Long-term I think the way to do this is to support the leader copy pasting lyrics in, which can be ephemeral, just for the current song. I haven't written that, though.

Another possibility would be to add screenshare support, which I think the video call API I'm using (Twilio) includes.

If I don't get to that between now and Saturday, I guess have a concurrent zoom session that just stays muted? At least then the call support in bucket brigade means you don't need people to be muting and unmuting all the time.

A followup: We tried the server today, with video, with seven people. There were lots of problems where different people weren't shown some other people, just blank white boxes. (Some were close to square, others wide but not high; we suspect the latter were people who had chosen the Don't Show Video option, but the former had opted for video - and in fact could see themselves - but some problem prevented some others from seeing them.) 

One other person got errors saying the video was being used in unsafe ways.

 

We ended up turning video off and using audio only - which was still quite useful.

And we used zoom to screenshare the PDFs of the sheet music.

Thanks for the update! I'll try to reproduce the problem with the blank boxes. Do you know what browser(s) they were using?

Wide white boxes is what is expected if someone chooses not to show video. Squarish white boxes is not supposed to happen.,

Do you happen to have a screenshot or the text of the error talking about the video being used in unsafe ways? Or any more information that would help me debug that? That's very strange.

I was using Chrome, and saw a few of the large white boxes as well a a few normal videos. I don't know what others were using. 

I've got an email in to Joel asking if he remembers what the alert message he got said. As far as I know he was the only person to get such a warning. But it resulted in his video image looking very unusual -- as seen by him and by everyone else. It was in black and white, twice the height of other boxes, and pulsed/flickered. I'm sorry that I didn't think to take a screenshot...

Joel was running Windows 10 (on a Microsoft Surface).

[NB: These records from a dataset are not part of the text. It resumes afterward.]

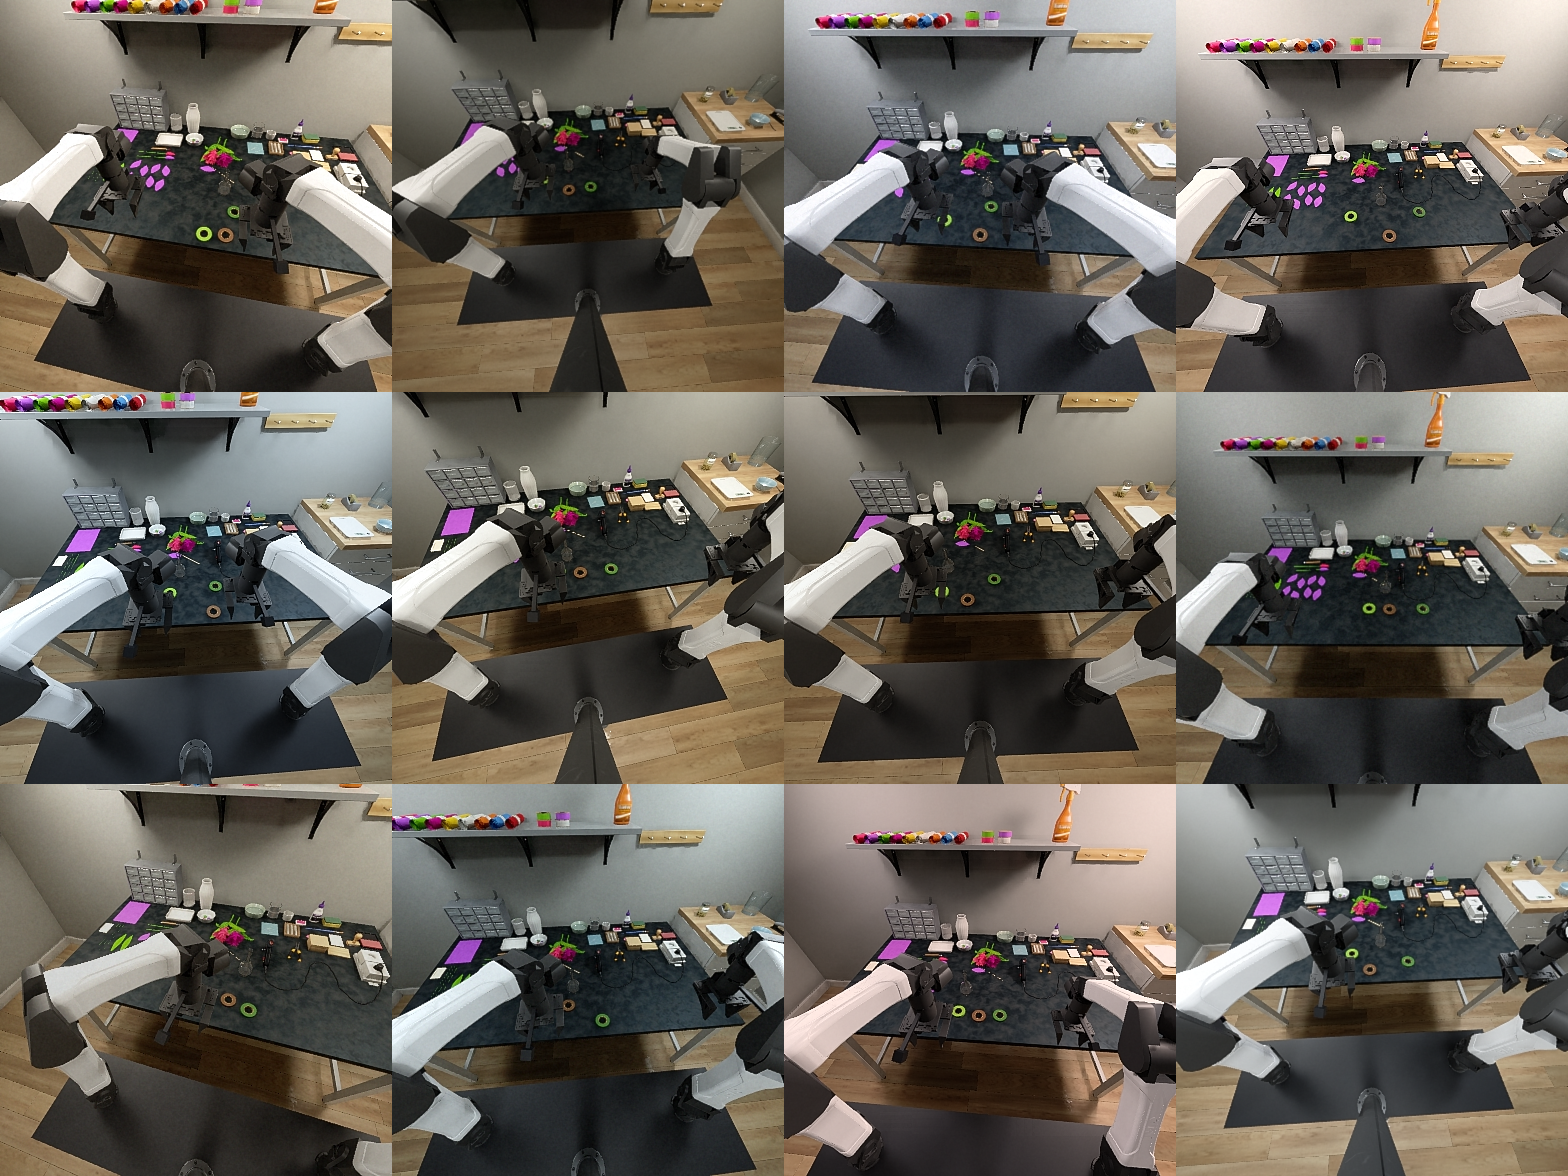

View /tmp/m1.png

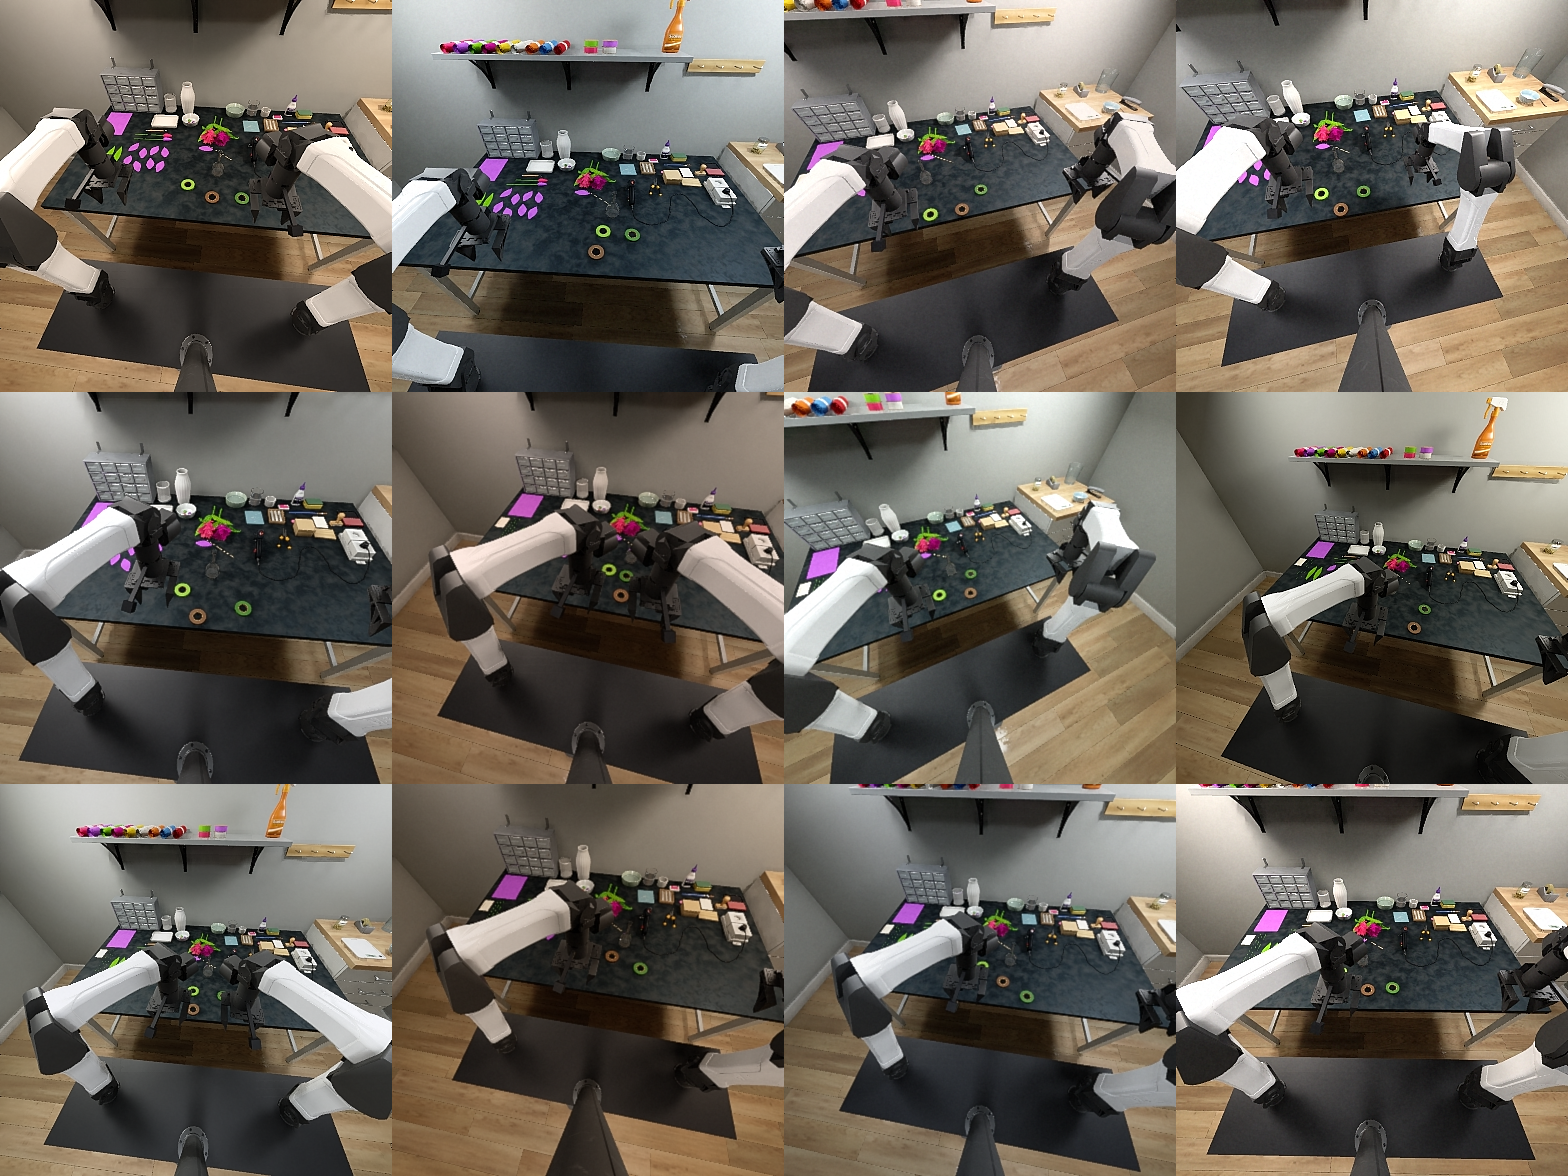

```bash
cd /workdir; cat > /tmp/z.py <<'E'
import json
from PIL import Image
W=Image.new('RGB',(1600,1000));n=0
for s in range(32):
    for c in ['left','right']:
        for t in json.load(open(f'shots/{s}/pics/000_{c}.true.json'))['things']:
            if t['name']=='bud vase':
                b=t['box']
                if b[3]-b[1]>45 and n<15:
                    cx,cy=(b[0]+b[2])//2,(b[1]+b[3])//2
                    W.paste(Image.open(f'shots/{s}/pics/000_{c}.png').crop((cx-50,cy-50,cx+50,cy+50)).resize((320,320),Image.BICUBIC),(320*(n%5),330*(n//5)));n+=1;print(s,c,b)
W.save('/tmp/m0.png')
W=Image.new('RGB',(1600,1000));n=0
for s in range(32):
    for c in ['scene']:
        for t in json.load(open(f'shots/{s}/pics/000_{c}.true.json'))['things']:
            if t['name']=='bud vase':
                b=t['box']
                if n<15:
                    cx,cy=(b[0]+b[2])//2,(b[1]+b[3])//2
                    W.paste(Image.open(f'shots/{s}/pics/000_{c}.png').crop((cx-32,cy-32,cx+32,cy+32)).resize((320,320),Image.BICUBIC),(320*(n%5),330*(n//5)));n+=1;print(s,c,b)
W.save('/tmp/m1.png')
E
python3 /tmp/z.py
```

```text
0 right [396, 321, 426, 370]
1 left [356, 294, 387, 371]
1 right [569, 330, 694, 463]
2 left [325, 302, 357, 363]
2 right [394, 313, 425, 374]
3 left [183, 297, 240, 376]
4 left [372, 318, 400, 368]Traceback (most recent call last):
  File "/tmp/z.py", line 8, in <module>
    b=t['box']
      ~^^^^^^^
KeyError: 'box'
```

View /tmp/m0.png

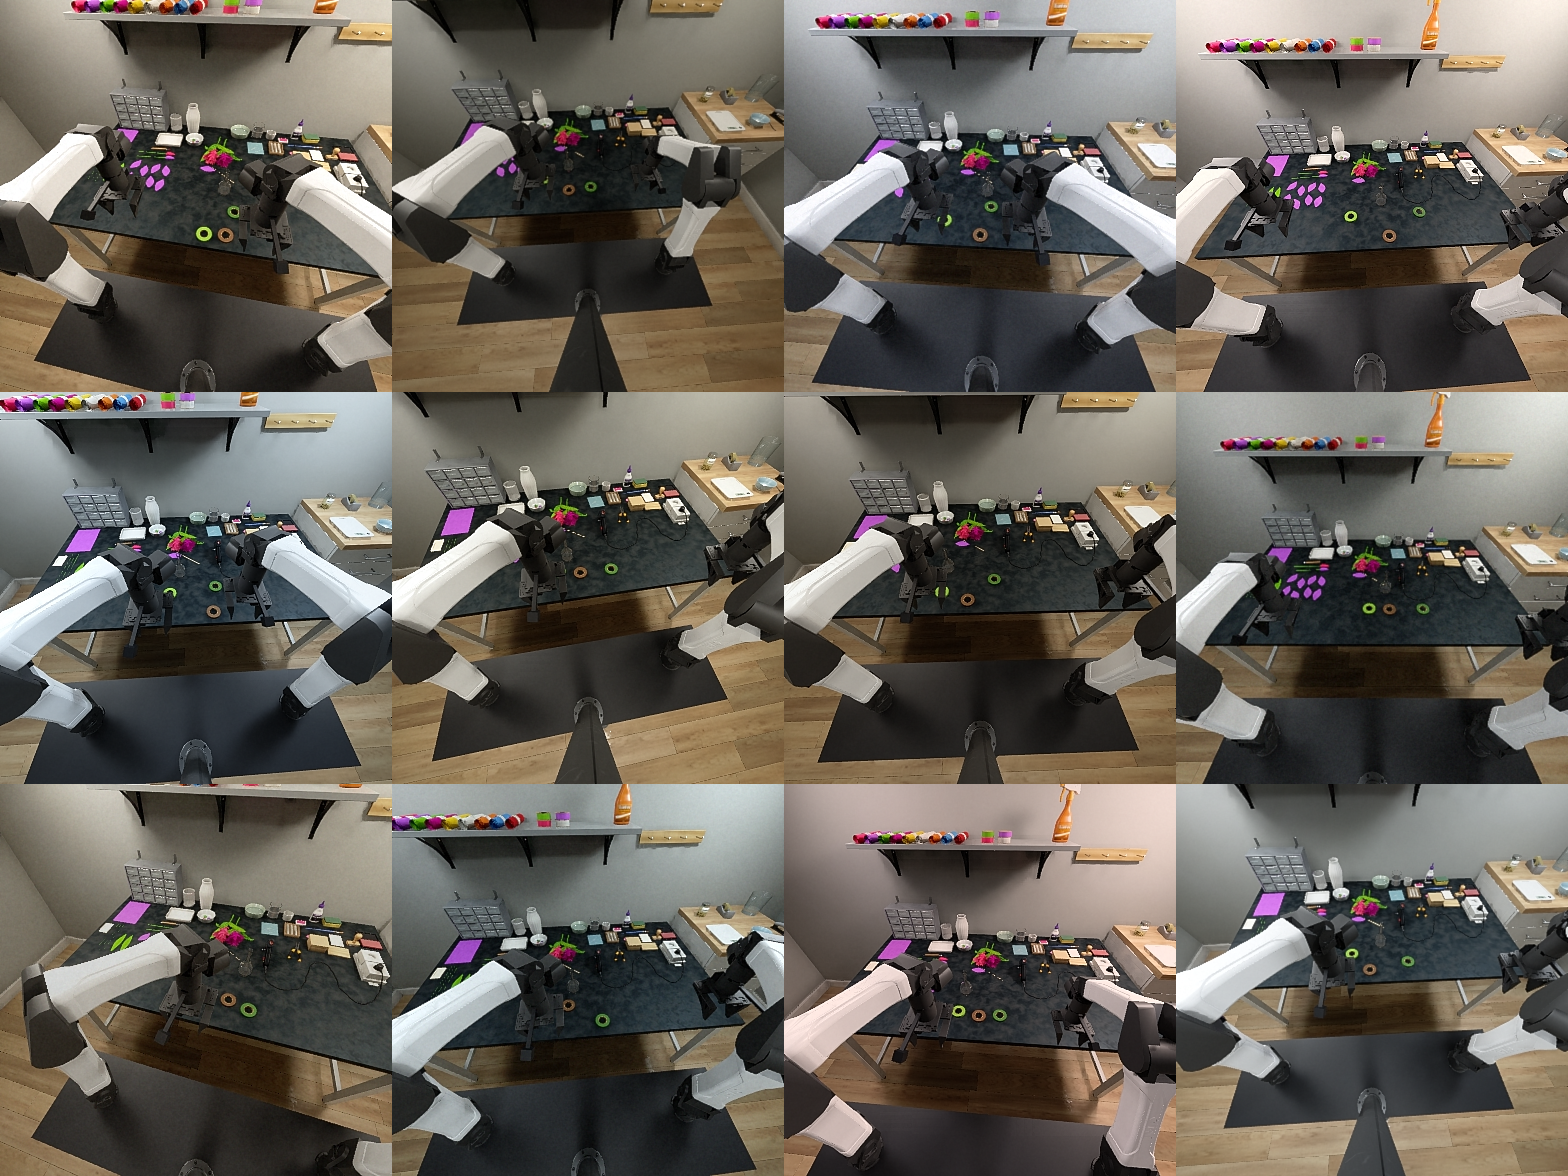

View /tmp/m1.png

The error he got was

Error:

NotReadableError: Could not start video source
undefined
 

Here's the full email he sent me:

Here's the error I got, and was able to recreate it today.
To recreate:

1.  In a Zoom meeting, start the video (so camera is in use)

2.  Go to Bucket Brigade

3.  Calibrate latency and mic volume

4.  Receive the error, and be unable to do anything else on bucket brigade due to the error page being the only available page.

This error was also encountered by successfully calibrating, turning off video on bucket brigade, starting video on zoom, and then attempting to start video again on bucket brigade.

This was avoided by turning off video in Zoom.  Once it was off, the bucket brigade page would load and I could turn off the video there; once that was off, I could turn the video back on in zoom and use bucket brigade normally - just so long as I didn't turn on video there.

I believe that Lane was experiencing the same issue, but Jim seemed to be able to have video in both Zoom and bucket brigade.  [I was. Though I started the BB video before Zoom  -Jim]

Joel

It sounds like on some devices maybe only one program can be using the camera at once? If so, I should figure out where exactly that fails and add some sort of "continue without camera" logic.